Menu
Libération

Retour sur des émeutes manipulées. Le pouvoir accusé d'avoir envenimé le sentiment antichinois.

Article réservé aux abonnés
publié le 11 mars 1998 à 22h38

Pamanukan, nord de Java envoyée spéciale.

D'abord, il y a les regards qui se détournent. Les stores de bambou qui retombent. Les discussions qui s'arrêtent au passage de l'étranger. Il règne à Pamanukan une ambiance de gêne vaguement honteuse. Dans cette petite ville située à une centaine de kilomètres à l'est de la capitale, Djakarta, un vent de folie collective a soufflé, et la date du vendredi 13 février restera marquée d'une pierre noire.

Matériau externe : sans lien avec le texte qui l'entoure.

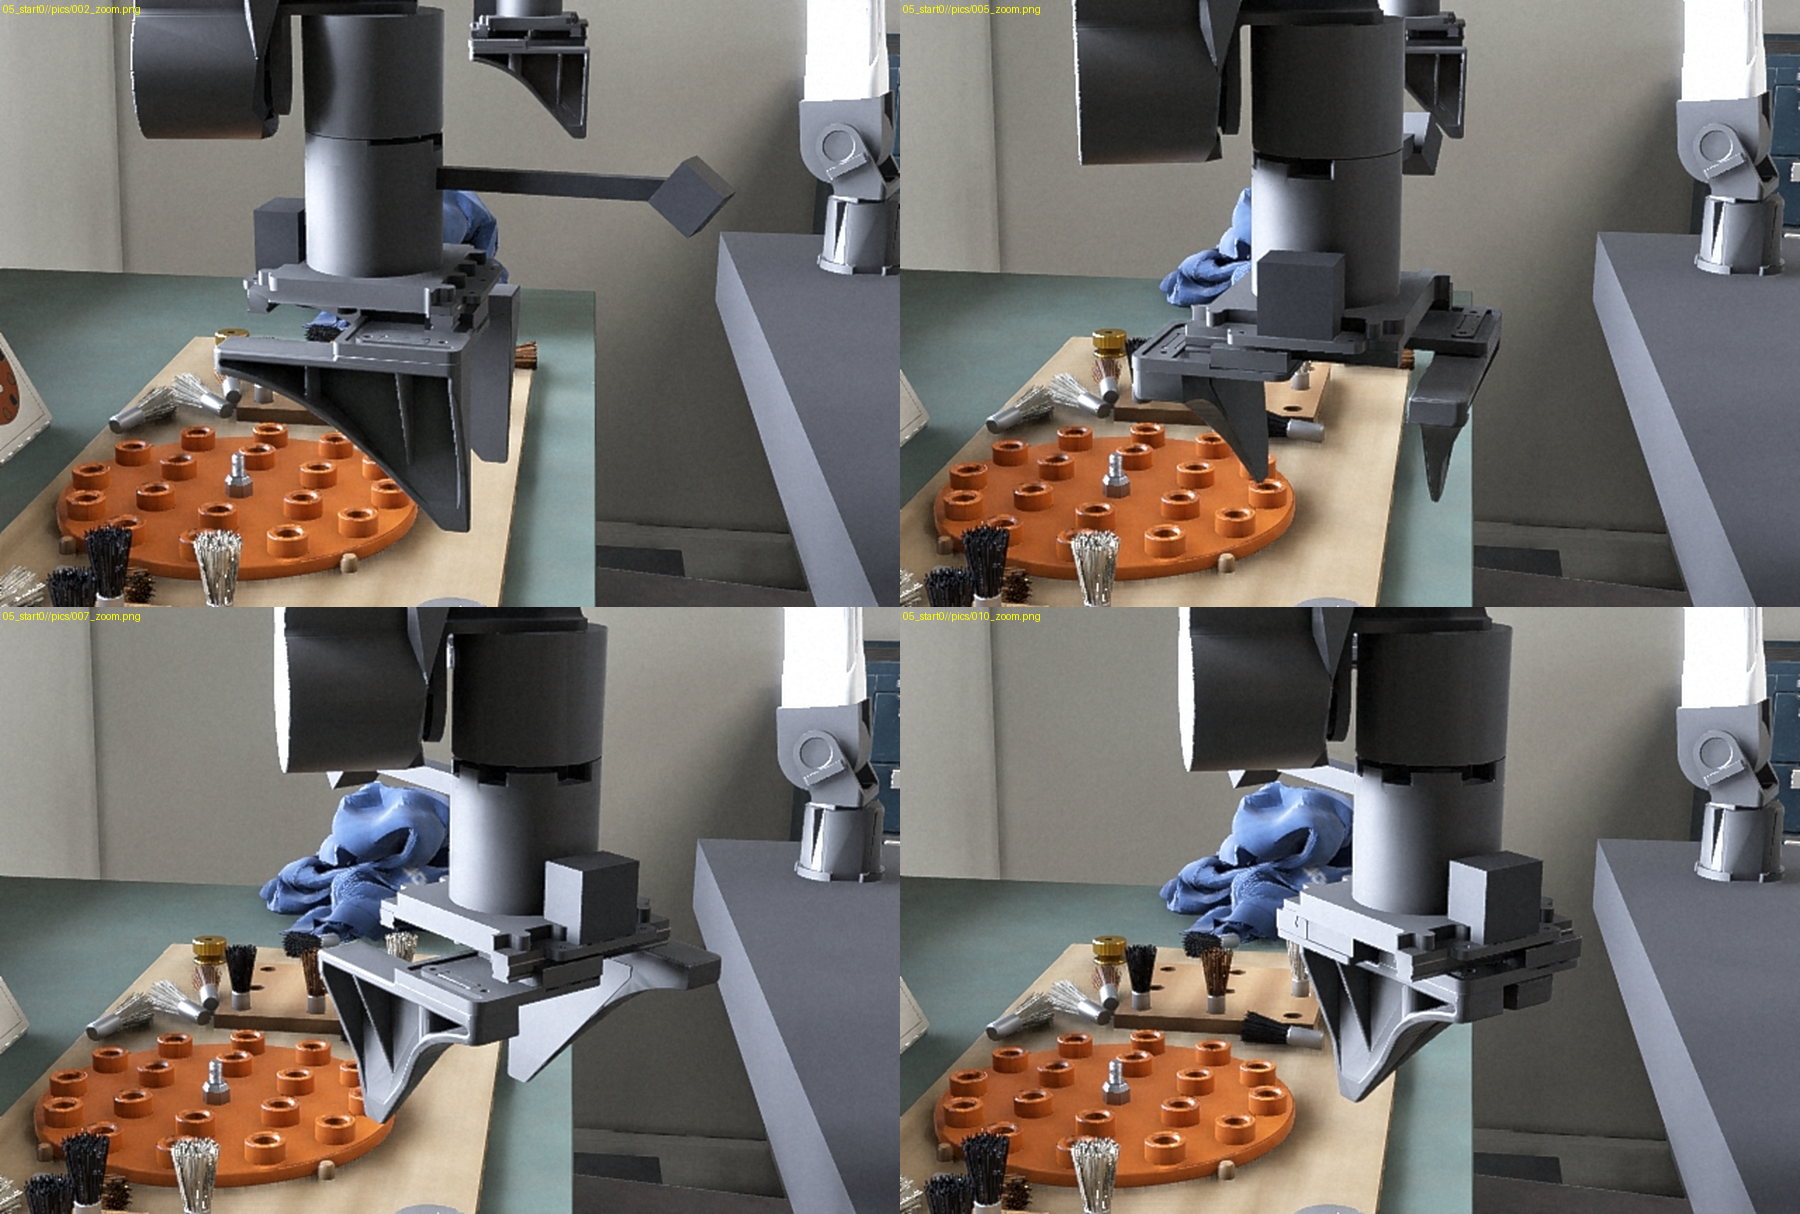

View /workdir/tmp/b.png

Ce jour-là, la colère des habitants s'est focalisée à l'encontre de la minorité chinoise installée dans la ville depuis quatre ou cinq générations.

Aujourd'hui, il reste les stigmates du pogrom. De la rue commerçante, occupée majoritairement par les Chinois, il ne reste qu'un tas de ruines fumantes. Les occupants ont fui. En remontant la rue, une inscription à la peinture jaune sur une façade à moitié détruite: «Chinois dehors!» Pour éviter toute équivoque, les autres habitants, de souche indonésienne, ont inscrit leur pedigree: «Ici, magasin musulman.»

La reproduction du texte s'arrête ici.